ECLI:NL:GHARN:2005:AV1326
Gerechtshof Arnhem
- Eerste aanleg - enkelvoudig
- A.M. van Amsterdam
- J.L.M. Egberts
- Rechtspraak.nl
Legesheffing gebruiksvergunning kamerverhuurbedrijf en de beoordelingsvrijheid van de gemeentelijke wetgever
In deze zaak heeft het Gerechtshof Arnhem op 30 december 2005 uitspraak gedaan over de legesheffing in verband met een gebruiksvergunning voor een kamerverhuurbedrijf. De belanghebbende, die een kennisgeving van leges tot een bedrag van € 7.995,- had ontvangen, maakte bezwaar tegen deze heffing. De Ambtenaar handhaafde de legesheffing, waarna de belanghebbende in beroep ging bij het Hof. Tijdens de zitting trok de belanghebbende enkele stellingen in, waaronder de claim dat de Bouwverordening niet deugdelijk was bekendgemaakt en dat de legesheffing onterecht was opgelegd vanwege een onjuiste tenaamstelling.
Het Hof oordeelde dat de Ambtenaar de legesheffing correct had vastgesteld op basis van de geldende Verordening en de bijbehorende tarieventabel.

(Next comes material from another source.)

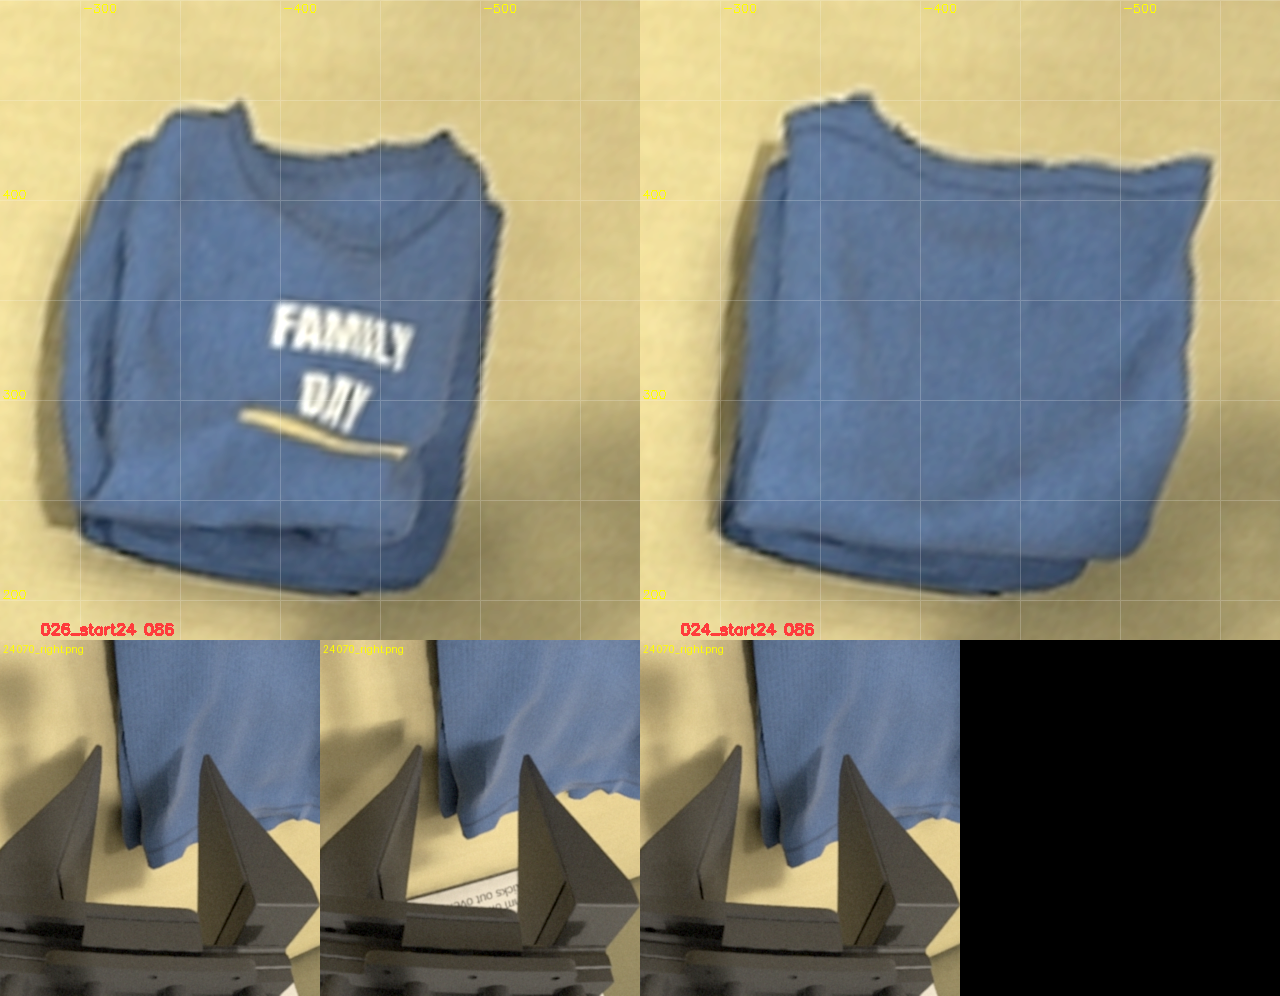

Het Hof benadrukte dat de gemeentelijke wetgever ruime beoordelingsvrijheid heeft bij het opstellen van belastingverordeningen, inclusief de beslissing om al dan niet een overgangsregeling in te voeren. De belanghebbende had niet aangetoond dat er een gerechtvaardigde vrees bestond voor misbruik van deze beoordelingsvrijheid door de gemeente.
Het Hof verwierp ook de stelling van de belanghebbende dat de leges in een wanverhouding stonden tot de kosten van de vergunning. De Ambtenaar had voldoende bewijs geleverd dat de totale kosten van het vergunningenstelsel de opbrengsten van de leges overschreden. Het Hof concludeerde dat de legesheffing niet in strijd was met het proportionaliteitsbeginsel en dat de gemeentelijke wetgever de vrijheid had om het vergunningenstelsel te herzien zonder een overgangsregeling te bieden. De uitspraak van het Hof was dat het beroep ongegrond was, en er waren geen termen voor een proceskostenveroordeling.